Je pense que personne n’écrit comme Laure Cambau, avec la fantaisie de Laure Cambau, la maitrise de Laure Cambau, la liberté, la jubilation, le désordre exubérant de Laure Cambon, la profondeur sereine, la cravache du mot juste, la joie, les larmes, et, en tout cela, bien plus encore, la proximité de chaque seconde poétique, qui vient cueillir l’onirisme décalé du lecteur. Je pense, donc, que peu de poètes, aujourd’hui, atteignent à cette vérité-là.
La vérité, ici, n’est, évidemment, pas de l’ordre de la sentence, ou de la sagesse, ou de l’aphorisme, ou de l’alignement. Chez ce poète, ce qui tient lieu de vrai coule et roule, se défait, se reconstruit, absolument sans idée préconçue, absolument comme la vie, si vous voulez. Et, si on admet que le poème donne à cette fluidité désordonnée, quelque chose comme un cours, comme un lit, comme un tracé, on entre dans une sémantique nouvelle : celle qui se fait en allant son chemin. Mais je parle à tort de nouveauté : c’est le destin du poème, c’est son rôle, même, et sa force, de ne dire que ce qui advient.
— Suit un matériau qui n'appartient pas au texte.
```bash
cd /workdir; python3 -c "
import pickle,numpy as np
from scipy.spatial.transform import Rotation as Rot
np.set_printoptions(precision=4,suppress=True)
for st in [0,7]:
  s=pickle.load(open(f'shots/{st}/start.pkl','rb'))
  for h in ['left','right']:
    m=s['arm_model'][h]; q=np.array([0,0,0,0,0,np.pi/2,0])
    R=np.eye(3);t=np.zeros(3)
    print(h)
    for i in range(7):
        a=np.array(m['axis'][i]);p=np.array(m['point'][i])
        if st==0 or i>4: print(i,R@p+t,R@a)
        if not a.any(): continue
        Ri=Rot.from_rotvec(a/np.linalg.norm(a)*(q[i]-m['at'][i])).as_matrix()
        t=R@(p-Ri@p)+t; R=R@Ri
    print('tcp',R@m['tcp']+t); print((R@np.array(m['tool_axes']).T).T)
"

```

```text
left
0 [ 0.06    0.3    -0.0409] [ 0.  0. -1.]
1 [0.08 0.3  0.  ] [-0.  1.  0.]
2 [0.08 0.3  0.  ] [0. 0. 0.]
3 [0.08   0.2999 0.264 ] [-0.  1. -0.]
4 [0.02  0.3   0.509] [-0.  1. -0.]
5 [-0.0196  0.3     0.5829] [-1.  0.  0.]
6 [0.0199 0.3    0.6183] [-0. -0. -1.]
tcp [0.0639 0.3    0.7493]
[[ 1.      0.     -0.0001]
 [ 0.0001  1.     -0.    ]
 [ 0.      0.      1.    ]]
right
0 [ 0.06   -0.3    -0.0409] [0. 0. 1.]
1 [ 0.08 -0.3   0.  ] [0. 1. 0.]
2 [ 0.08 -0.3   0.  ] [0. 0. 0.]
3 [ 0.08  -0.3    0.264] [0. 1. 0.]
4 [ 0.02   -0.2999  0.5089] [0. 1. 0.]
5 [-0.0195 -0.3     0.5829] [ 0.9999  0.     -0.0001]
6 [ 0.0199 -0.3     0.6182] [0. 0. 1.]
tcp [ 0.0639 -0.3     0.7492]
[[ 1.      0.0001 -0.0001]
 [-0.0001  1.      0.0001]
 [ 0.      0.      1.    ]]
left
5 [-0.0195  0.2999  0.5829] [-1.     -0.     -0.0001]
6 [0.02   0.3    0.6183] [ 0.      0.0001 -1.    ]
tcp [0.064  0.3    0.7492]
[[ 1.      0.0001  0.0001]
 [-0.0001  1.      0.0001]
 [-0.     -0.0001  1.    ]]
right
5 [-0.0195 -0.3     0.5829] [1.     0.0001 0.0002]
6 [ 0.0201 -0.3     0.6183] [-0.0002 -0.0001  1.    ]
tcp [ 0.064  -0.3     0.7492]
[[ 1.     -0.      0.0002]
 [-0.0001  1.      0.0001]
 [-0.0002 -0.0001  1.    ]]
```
On nous apprend que Laure est pianiste.
Si, comme moi, vous aimez peser le monde dans le flux et le flot musical, vous concevrez, peut-être, que la beauté, comme le sens échappent à qui veut les tenir entre ses mains. La pianiste sait que tout ce qui donne du sens à son art s’efface à mesure qu’il s’affirme. En cela, la musique nous épouse : elle n’est poignante que de s’effacer.
Or, ici même, dans ce livre que j’ai aimé par-dessus tout ; ici, donc, on ne cesse de nous empoigner. On nous serre le corps, on nous relâche : l’emprise est ailleurs. À la fin, vous sortez meurtri, endolori, vivant et ravi. Car Laure Cambau ne s’est pas contentée de vous donner une heure ou deux de lecture. Elle vous a emporté dans une aventure cabossée, cabossante et, mine de rien, ce petit livre de poèmes vous aura peut-être transformé.
Comment cela peut-il se faire ?
D’abord, par la fluidité d’une langue parfaitement maitrisée, aux images à la fois féroces et intimes : Ayant perdu le fil de l’histoire /je suis tombée dans un puits d’encre / et ne suis jamais revenue / du foie de la terre (p. 35).
Mais l’œuvre tient aussi par son sens du récit. Les poèmes de Laure Cambau s’habillent de contes bien connus : Cendrillon, les Chimères, mais ils opèrent cette visite avec une fantaisie qui les déhanchent et les propulsent à nos portes, tout cela sans jamais perdre le sens de la construction.
Les poèmes de Laure Cambau ouvrent, donc, parfois des portes absurdes, toujours fantaisistes, souvent ébahissantes. Ils n’y parviennent que parce que leur auteure est une femme libre et rigoureuse, une véritable artiste, un poète, au sens fort ; au sens où quelque chose de neuf se fait, grâce à elle, sous nos yeux.